For 160 cm tall Lee, who body checks male team-mates on ice-hockey team "The Padres" when she's not playing volleyball with U.S. soldiers at Yongsan base, that punishing year took the form of a high-concept movie: Rocky meets Groundhog Day.
Days consisted of torturous repetition, blurring together into twice-daily 3-hour gym sessions, the main muscle groups rotated with each visit, an 8 km, 700-calorie burning run up Mt. Nam every morning, an hour-long power nap at lunch, chicken breasts, bananas and vegetables consumed at two and a half hour intervals, Creatine drinks, vitamin supplements, glutamine, stretching, and finally posing to J-Lo's "Let's get Loud" to refine and sculpt those curves.
"It was a full time job," she admitted. "There's no way you could hold down a job and do that. And it was my first time. I didn't have any experience, I didn't know anything about diet." Whereas Rocky had old-timer coach Mickey and Arnie had Joe Weider, Lee operated in a financial, instruction-less vacuum, clawing her way up the bodybuilding podium like a cat on a hot tin roof.
In Korea's world of professional pump and grind, which as of yet fails to retail a single domestic "musclemag," sponsorship with sports brands like Adidas are her only ticket to ripping out those airplane lats in preparation for a comeback. For women, the embryonic industry demands political indoctrination in the art of self-promotion, which is why April 12 Lee was stripped down and sweating for a photo shoot to grace the cover of next month's "Health Magazine," a free monthly distributed to health clubs throughout the country.
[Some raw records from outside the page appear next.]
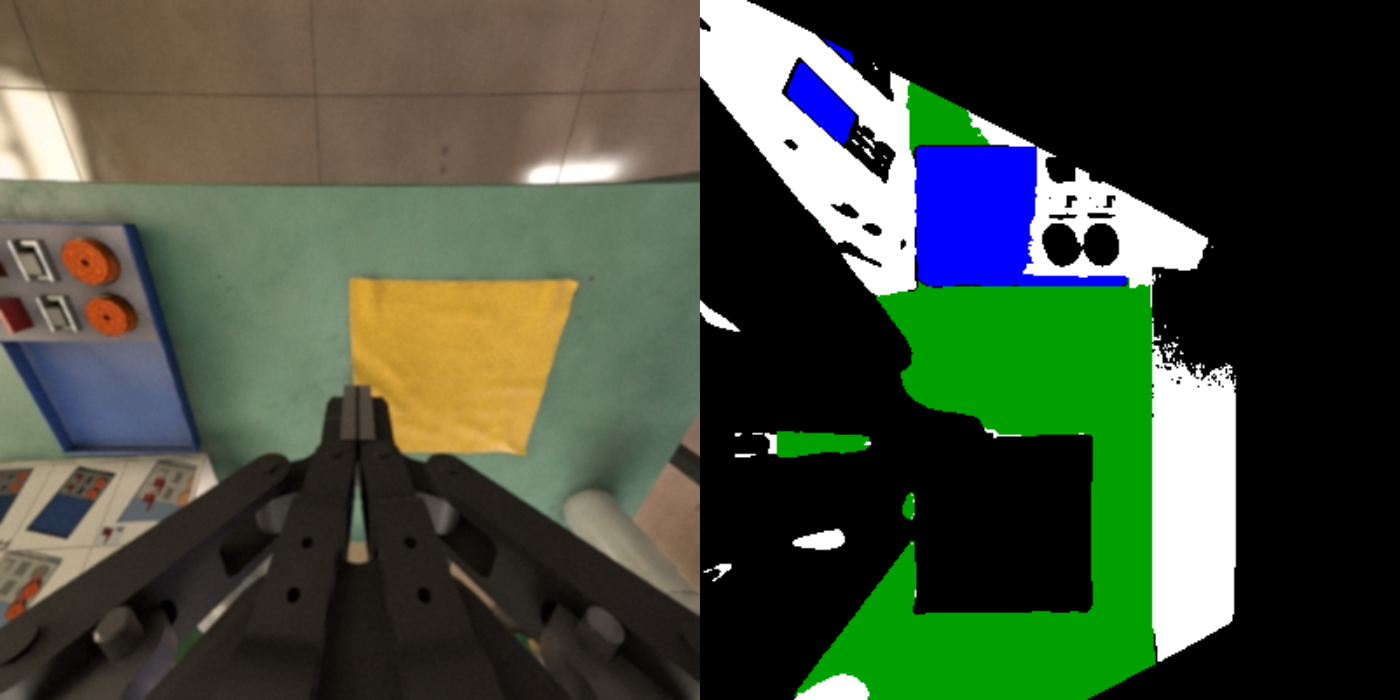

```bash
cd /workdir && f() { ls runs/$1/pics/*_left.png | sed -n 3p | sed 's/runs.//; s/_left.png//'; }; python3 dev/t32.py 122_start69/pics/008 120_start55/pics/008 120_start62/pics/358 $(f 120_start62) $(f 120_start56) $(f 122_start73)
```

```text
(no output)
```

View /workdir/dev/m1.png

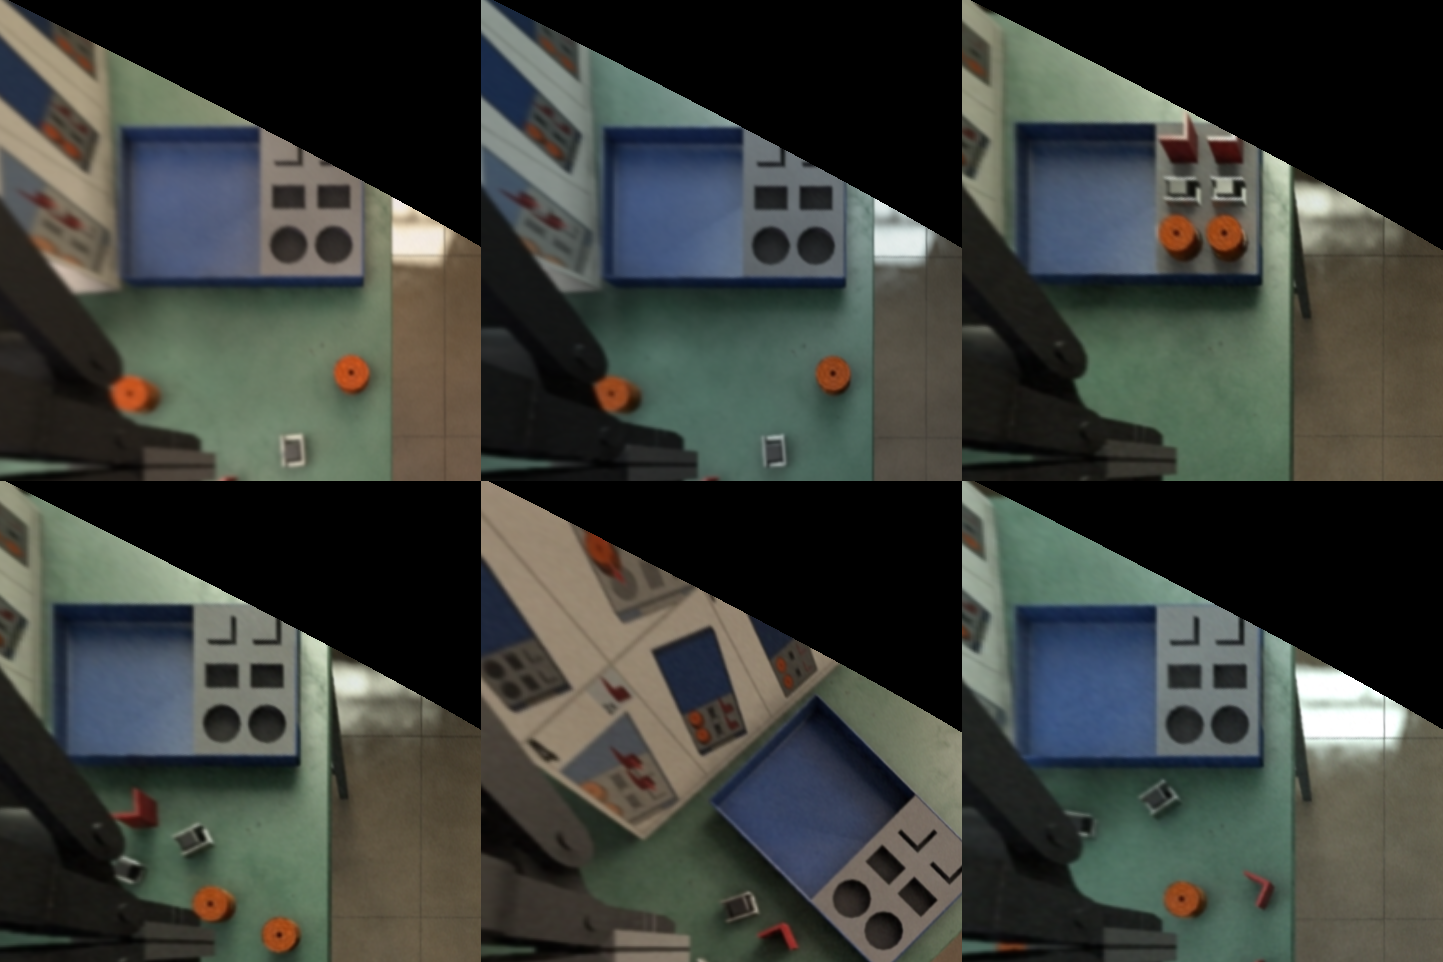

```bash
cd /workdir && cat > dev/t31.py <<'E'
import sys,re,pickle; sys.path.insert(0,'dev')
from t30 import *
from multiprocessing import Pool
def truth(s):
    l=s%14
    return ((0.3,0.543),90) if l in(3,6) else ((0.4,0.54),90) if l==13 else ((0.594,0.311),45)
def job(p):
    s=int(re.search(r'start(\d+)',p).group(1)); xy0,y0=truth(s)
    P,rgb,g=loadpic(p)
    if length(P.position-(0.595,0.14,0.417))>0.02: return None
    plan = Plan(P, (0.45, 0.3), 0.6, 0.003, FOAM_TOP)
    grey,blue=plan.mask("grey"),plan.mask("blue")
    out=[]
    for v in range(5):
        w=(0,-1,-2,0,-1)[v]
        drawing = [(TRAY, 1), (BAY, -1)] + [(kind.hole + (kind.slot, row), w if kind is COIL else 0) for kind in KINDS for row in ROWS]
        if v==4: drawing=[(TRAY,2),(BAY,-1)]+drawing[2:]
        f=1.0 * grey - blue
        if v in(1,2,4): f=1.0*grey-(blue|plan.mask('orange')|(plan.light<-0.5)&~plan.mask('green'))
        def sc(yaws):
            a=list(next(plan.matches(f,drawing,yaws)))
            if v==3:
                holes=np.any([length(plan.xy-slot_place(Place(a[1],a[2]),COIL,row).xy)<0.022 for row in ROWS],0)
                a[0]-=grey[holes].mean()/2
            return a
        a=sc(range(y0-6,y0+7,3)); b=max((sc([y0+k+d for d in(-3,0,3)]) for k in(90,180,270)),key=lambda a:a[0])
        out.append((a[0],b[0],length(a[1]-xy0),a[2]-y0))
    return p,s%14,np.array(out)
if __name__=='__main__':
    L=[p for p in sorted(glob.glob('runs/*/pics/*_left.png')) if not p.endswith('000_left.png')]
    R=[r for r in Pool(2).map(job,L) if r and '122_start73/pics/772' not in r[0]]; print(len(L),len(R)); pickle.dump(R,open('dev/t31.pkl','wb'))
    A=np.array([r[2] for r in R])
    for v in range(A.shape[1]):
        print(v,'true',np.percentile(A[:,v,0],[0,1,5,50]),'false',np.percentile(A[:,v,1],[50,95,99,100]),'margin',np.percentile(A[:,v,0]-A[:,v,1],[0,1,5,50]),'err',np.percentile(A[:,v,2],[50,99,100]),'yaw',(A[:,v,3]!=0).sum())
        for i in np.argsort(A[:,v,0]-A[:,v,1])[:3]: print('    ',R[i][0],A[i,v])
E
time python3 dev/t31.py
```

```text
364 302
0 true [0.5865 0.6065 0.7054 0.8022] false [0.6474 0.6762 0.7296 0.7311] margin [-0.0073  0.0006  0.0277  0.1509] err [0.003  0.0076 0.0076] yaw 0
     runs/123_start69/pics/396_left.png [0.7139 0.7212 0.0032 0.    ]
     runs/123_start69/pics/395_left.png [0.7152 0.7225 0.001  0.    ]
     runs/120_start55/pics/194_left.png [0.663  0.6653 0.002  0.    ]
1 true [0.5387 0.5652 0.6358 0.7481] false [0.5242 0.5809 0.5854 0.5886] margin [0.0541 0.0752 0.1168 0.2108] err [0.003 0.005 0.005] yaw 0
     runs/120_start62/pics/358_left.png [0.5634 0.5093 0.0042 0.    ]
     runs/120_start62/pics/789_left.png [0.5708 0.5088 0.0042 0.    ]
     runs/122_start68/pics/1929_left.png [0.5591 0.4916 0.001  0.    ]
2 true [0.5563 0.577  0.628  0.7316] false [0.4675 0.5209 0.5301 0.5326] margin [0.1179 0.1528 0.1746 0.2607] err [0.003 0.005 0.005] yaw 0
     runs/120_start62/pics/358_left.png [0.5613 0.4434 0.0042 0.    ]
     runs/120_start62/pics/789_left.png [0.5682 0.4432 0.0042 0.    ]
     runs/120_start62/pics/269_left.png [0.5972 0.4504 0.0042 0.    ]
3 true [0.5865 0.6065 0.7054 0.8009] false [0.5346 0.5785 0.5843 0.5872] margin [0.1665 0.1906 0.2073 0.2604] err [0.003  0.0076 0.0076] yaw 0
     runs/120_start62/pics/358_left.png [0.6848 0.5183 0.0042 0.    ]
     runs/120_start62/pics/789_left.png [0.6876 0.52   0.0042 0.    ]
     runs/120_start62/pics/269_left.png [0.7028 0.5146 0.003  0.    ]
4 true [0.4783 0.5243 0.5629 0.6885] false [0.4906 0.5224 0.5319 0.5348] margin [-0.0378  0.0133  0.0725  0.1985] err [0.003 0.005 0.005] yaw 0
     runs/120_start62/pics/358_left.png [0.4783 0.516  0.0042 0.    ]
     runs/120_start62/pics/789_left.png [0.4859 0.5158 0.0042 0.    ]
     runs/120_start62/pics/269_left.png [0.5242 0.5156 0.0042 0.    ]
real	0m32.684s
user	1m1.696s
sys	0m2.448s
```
Ironically, the idiosyncrasies of Korean culture might have proven a springboard that helped her leapfrog the usual two or three years it takes to hit the international circuit.
"The judges were looking for feminine women with balance and symmetry - small muscles but sharp definition. In Asia, facial beauty is more important. Some people say that's why they sent me (to China)," she laughed.